Portanto, percebemos que Freud faz uma distinção clara no que se refere ao reconhecimento da castração por ambos os sexos: para a menina, a falta é um fato consumado e é a partir daí que ela vai ter que trilhar seu caminho rumo à feminilidade; para o menino, entretanto, há um primeiro movimento de recusa e de suspensão - é apenas com a rememoração das ameaças de castração que o enredo se fecha; rememoração que, naturalmente, implica a palavra e a narrativa. Mais uma questão a partir da clínica: como podemos pensar aqueles homens que parecem buscar, na cena do mundo, no dia-a-dia de suas vidas, situações em que procuram que alguém opere como figura castradora? Penso aqui naqueles homens que se lançam a provas de masculinidade e que parecem se angustiar justamente quando não fracassam. Ainda: não estariam os sintomas de impotência sexual relacionados com isso tudo que falamos até agora - talvez como uma forma de fazer frente à demanda de potência?
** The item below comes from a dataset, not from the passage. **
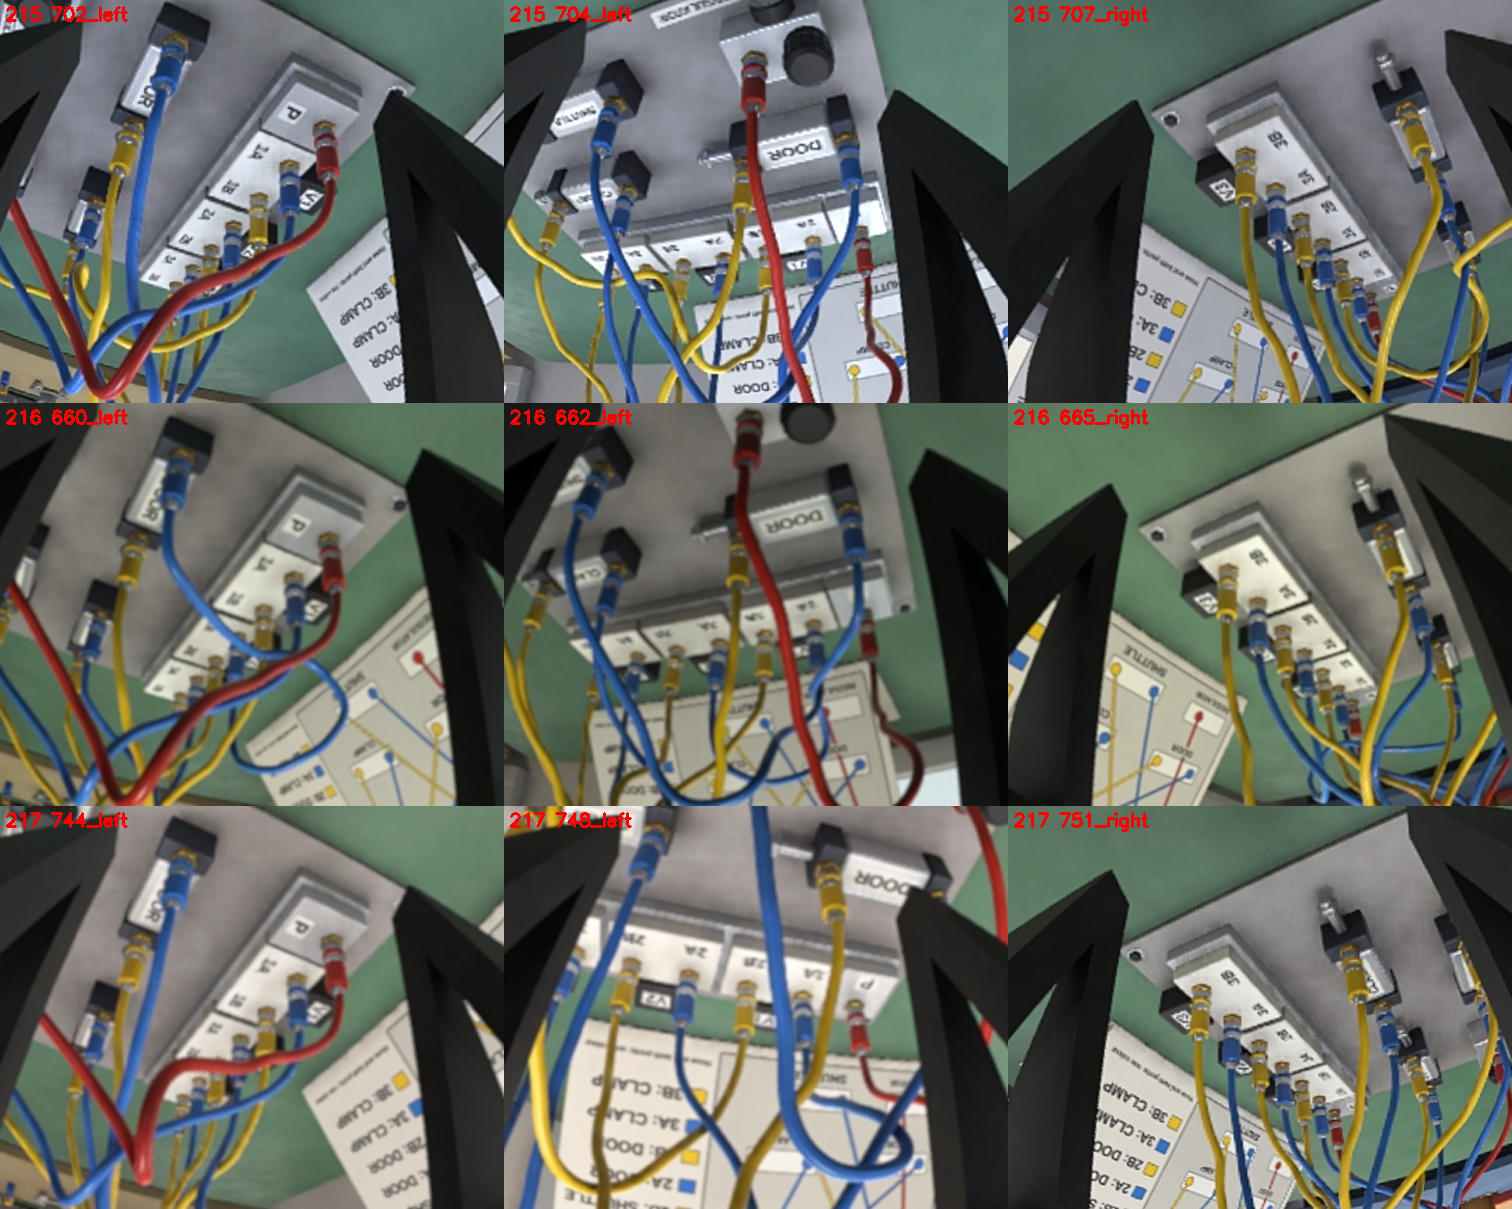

Assim, se para o menino a voz é tão importante para dar consistência à percepção da falta, que lugar esta voz teria na economia psíquica da menina? É interessante percebermos que Freud parece não falar sobre isso - mesmo que a questão do feminino, como sabemos, passe nos seus primórdios justamente pela voz: a mãe que canta enquanto embala a sua criança, a prosódia da fala da mãe que dá ritmo ao mundo... Essa é uma questão que fica em aberto para mim, mas, mesmo assim, tentarei lançar algumas luzes sobre a seguinte pergunta: qual a função da voz na constituição da 14

FREUD, Sigmund. Algumas consequências psíquicas..., p. 291.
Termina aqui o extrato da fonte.